フランシスコ教皇は演説の中で、イラクのキリスト教徒はより大きな役目を果たすべきだと呼びかけた。

フランシスコ教皇:
「この土地で生まれ育ったキリスト教徒は全ての人々に奉仕し続けることを望んでおり、人々の奉仕が豊かな遺産を構築しました。イラクの多様性はかけがえのない貴重な資源であり、大切にしなければなりません」

「イラクは中東のすべての人々に、紛争ではなく、多様性が社会生活の調和と協力につながることを示すよう求められています。武器ではなく、奉仕する心と多様性を持つことが何より大切だと私は確信しています」

教皇がミサを行った救いの聖母大聖堂は2010年にジハード主義者による攻撃を受け、50人以上が死亡した。当局者は現地メディアの取材に対し、「イラクの人々は教皇がここでミサを行う意味を理解しています」と述べた。

イラクのキリスト教徒の数は、2003年のサダム・フセインの追放以降に発生したシーア派とスンニ派イスラム教徒の間の悪質な宗派間の暴力、アラブ人とクルド人の間の衝突と緊張、キリスト教徒やヤズィーディー教徒などの少数派に対する残虐行為などの影響で激減した。報告によるとイラク国内のキリスト教徒の数は、過去20年間で140万人から25万人ほどに減少したという。

2014年頃から活動を本格化させたイスラム国(IS)はイラク北部の歴史的な教会を破壊し、暴力と混乱から逃れるために、多くのキリスト教徒が国外に避難した。

イラクに残ったキリスト教徒もイスラム教徒の隣人に対して不信感を抱いており、ISが登場するはるか前から深刻な差別に悩まされ続けている。

国外の避難先からイラクに戻ったキリスト教徒は非常に少なく、戻りたいと思っている者の多くが自宅を破壊され、帰りたくても帰れない状況に置かれている。また、多くのキリスト教徒が一部の地域を支配しているシーア派民兵に脅迫され、「命の危険を感じる」と主張する者も少なくない。

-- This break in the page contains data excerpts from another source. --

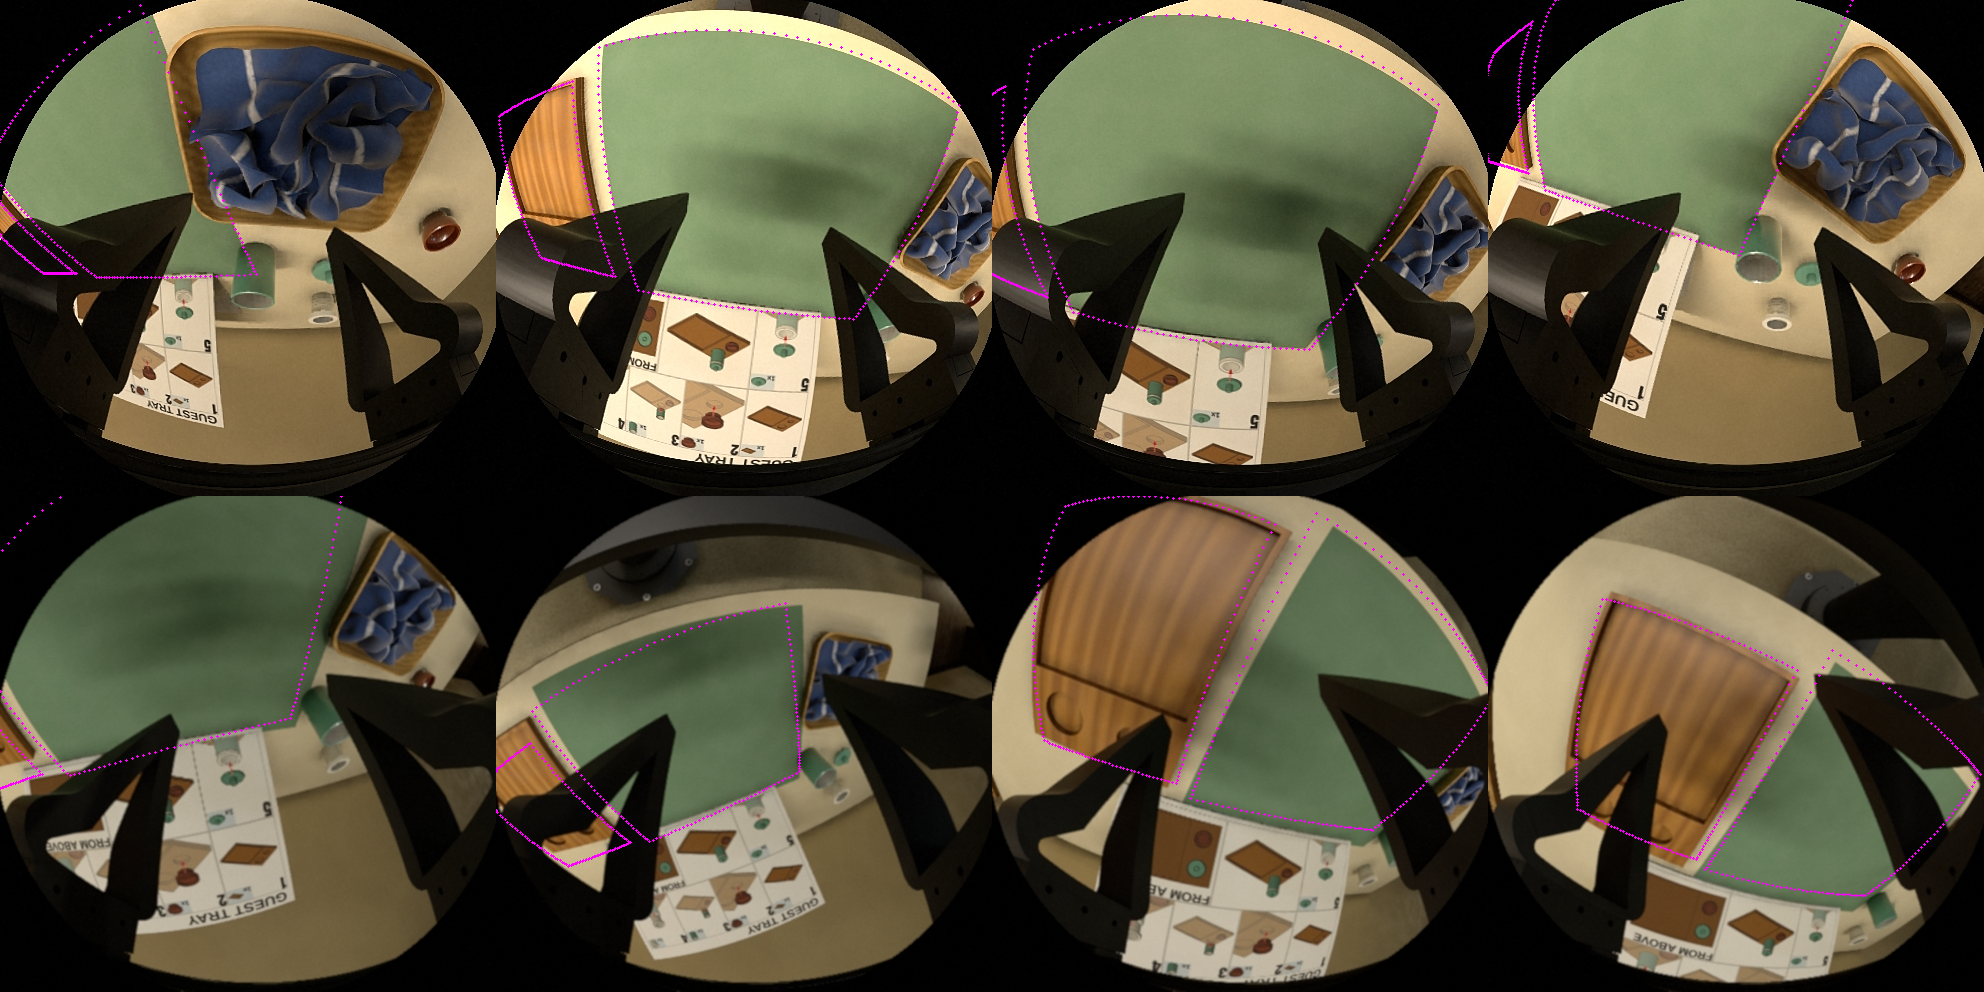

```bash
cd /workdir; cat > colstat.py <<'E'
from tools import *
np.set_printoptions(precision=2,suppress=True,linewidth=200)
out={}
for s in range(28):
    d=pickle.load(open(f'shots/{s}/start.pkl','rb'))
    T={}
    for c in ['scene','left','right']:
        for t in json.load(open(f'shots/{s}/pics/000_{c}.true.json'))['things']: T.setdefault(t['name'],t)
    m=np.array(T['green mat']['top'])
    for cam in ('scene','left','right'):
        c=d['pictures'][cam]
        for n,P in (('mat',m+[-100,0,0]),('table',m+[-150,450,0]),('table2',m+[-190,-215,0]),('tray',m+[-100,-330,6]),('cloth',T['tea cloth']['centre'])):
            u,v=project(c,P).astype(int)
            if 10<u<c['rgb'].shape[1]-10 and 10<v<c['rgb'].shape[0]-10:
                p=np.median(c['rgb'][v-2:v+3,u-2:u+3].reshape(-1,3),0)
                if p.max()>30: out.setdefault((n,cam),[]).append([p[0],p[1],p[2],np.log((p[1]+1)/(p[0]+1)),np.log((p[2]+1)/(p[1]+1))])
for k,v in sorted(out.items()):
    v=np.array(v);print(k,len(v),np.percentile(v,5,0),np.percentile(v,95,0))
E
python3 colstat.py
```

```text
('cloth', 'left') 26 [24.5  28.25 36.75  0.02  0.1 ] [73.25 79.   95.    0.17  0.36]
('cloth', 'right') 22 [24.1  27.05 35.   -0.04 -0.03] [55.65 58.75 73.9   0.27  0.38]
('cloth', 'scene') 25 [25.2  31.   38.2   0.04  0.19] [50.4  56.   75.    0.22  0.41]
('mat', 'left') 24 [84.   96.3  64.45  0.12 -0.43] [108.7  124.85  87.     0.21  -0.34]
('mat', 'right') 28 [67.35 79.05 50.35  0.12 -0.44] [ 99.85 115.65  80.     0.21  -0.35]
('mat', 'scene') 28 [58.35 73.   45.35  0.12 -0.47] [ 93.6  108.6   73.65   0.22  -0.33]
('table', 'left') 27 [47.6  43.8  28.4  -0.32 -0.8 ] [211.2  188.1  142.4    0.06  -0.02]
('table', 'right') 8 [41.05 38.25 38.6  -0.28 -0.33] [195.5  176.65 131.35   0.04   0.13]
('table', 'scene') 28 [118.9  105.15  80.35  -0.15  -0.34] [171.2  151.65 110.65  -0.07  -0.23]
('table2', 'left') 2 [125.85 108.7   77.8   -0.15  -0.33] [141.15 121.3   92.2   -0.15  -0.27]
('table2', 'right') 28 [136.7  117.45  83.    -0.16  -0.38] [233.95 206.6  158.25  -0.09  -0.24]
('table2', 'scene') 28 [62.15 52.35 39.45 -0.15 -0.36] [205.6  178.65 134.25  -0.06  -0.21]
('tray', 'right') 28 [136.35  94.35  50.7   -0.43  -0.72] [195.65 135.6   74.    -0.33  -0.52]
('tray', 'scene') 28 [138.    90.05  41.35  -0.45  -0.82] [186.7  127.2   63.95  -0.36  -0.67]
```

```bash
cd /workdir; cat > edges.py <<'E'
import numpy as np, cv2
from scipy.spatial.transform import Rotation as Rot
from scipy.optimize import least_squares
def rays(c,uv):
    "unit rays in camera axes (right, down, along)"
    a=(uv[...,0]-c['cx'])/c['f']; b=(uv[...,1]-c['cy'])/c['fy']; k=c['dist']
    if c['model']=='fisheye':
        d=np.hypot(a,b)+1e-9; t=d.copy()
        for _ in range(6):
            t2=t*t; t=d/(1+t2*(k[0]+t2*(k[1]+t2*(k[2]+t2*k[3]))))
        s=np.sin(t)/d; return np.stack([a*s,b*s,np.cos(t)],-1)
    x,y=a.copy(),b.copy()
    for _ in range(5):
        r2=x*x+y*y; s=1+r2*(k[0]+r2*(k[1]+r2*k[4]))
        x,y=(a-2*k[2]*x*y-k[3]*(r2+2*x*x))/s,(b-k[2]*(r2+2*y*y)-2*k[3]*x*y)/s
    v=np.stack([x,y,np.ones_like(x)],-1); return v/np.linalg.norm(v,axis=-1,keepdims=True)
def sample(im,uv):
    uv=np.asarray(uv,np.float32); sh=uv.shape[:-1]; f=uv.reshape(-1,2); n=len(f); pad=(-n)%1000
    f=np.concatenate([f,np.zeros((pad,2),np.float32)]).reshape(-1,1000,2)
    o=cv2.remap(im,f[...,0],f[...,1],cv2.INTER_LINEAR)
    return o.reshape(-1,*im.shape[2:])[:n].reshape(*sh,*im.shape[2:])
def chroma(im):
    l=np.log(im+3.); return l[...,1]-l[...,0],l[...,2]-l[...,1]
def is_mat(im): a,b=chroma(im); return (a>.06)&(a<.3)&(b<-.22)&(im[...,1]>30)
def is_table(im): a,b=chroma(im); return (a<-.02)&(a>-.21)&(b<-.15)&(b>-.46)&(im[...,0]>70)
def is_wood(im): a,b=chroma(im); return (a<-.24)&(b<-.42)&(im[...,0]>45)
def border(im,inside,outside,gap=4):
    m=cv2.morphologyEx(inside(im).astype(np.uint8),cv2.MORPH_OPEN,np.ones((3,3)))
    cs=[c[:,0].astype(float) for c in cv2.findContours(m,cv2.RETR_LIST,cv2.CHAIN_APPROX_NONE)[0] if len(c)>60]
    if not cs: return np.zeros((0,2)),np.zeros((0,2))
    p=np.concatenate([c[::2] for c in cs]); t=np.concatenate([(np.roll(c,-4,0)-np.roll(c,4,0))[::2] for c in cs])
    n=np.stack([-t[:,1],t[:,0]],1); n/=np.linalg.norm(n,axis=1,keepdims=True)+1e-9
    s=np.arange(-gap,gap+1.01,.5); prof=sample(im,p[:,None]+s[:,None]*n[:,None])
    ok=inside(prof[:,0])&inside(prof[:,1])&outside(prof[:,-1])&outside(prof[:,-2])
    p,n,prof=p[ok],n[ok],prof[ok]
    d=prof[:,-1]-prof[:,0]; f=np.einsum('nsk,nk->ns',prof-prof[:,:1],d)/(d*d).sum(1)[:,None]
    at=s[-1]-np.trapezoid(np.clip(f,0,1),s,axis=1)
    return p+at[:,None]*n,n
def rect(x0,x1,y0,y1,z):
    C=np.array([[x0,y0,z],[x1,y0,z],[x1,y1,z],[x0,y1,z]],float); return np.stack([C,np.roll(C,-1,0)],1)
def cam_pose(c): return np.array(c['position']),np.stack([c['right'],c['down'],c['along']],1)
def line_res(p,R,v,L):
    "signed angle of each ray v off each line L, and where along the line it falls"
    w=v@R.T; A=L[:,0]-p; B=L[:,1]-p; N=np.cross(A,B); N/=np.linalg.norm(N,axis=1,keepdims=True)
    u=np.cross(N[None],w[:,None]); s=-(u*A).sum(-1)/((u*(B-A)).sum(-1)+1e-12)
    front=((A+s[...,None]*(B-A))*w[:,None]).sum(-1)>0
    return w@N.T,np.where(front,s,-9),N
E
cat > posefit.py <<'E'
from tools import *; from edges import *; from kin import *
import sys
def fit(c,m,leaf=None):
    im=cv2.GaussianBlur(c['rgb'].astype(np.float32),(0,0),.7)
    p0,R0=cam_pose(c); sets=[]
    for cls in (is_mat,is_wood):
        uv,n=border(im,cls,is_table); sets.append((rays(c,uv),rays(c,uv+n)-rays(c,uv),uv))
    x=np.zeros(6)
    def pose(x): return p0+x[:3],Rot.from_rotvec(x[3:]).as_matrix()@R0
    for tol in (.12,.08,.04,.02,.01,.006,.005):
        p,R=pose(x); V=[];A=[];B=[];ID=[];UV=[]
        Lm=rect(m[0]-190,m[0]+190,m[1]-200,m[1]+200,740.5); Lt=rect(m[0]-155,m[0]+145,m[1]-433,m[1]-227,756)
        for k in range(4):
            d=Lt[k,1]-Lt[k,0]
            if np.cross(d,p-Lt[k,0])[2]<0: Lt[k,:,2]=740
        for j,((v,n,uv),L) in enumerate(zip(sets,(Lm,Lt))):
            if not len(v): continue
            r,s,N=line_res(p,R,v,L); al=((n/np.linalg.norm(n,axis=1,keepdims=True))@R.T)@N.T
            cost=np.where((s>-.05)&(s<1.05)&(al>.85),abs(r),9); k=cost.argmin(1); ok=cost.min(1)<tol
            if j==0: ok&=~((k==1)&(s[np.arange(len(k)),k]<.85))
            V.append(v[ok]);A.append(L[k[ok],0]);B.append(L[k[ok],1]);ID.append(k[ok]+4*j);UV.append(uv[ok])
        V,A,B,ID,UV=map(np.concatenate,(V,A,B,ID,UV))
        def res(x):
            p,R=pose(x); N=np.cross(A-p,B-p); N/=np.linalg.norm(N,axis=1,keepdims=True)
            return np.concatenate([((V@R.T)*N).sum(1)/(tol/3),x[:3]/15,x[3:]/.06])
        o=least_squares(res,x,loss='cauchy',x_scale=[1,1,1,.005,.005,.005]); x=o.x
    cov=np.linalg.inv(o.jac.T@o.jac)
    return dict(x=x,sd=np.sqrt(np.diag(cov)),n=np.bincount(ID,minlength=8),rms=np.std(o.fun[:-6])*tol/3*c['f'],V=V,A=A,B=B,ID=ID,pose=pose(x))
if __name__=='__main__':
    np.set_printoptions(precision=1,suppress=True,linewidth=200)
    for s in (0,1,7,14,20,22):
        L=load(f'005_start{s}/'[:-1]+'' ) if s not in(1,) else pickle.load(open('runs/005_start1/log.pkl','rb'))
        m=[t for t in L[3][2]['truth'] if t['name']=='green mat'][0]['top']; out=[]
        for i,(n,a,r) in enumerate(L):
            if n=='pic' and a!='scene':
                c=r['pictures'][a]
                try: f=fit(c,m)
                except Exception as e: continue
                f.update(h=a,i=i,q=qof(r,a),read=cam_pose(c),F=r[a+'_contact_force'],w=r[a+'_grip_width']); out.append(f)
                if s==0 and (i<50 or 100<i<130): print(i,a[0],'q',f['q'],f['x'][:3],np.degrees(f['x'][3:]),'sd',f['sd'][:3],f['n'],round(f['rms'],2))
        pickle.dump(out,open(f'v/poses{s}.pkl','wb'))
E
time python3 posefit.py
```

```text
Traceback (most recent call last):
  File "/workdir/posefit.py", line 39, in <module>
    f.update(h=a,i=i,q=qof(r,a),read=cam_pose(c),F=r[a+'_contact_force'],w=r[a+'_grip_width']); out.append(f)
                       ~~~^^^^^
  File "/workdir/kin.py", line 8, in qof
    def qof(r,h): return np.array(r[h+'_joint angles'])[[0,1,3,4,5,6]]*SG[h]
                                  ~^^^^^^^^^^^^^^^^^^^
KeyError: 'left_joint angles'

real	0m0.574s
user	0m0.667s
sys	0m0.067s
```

今回のイラク訪問は、イスラム世界との関係改善を目指してきた教皇の長年の努力と一致しており、スンニ派の聖職者であるシェイク・アフメト・エル・タイブ氏との友情がこの勢いを加速させている。

教皇は3月6日にイラクを代表するシーア派の聖職者、グランド・アヤトラ・アリ・アル・シスターニ氏と会談する予定である。なお、市民の参加はコロナの感染予防対策に基づき、厳しく制限されると伝えられている。

3月7日には、ISとの戦争で命を落とした数万人の民間人のためにチャーチスクエアで祈りを捧げる予定。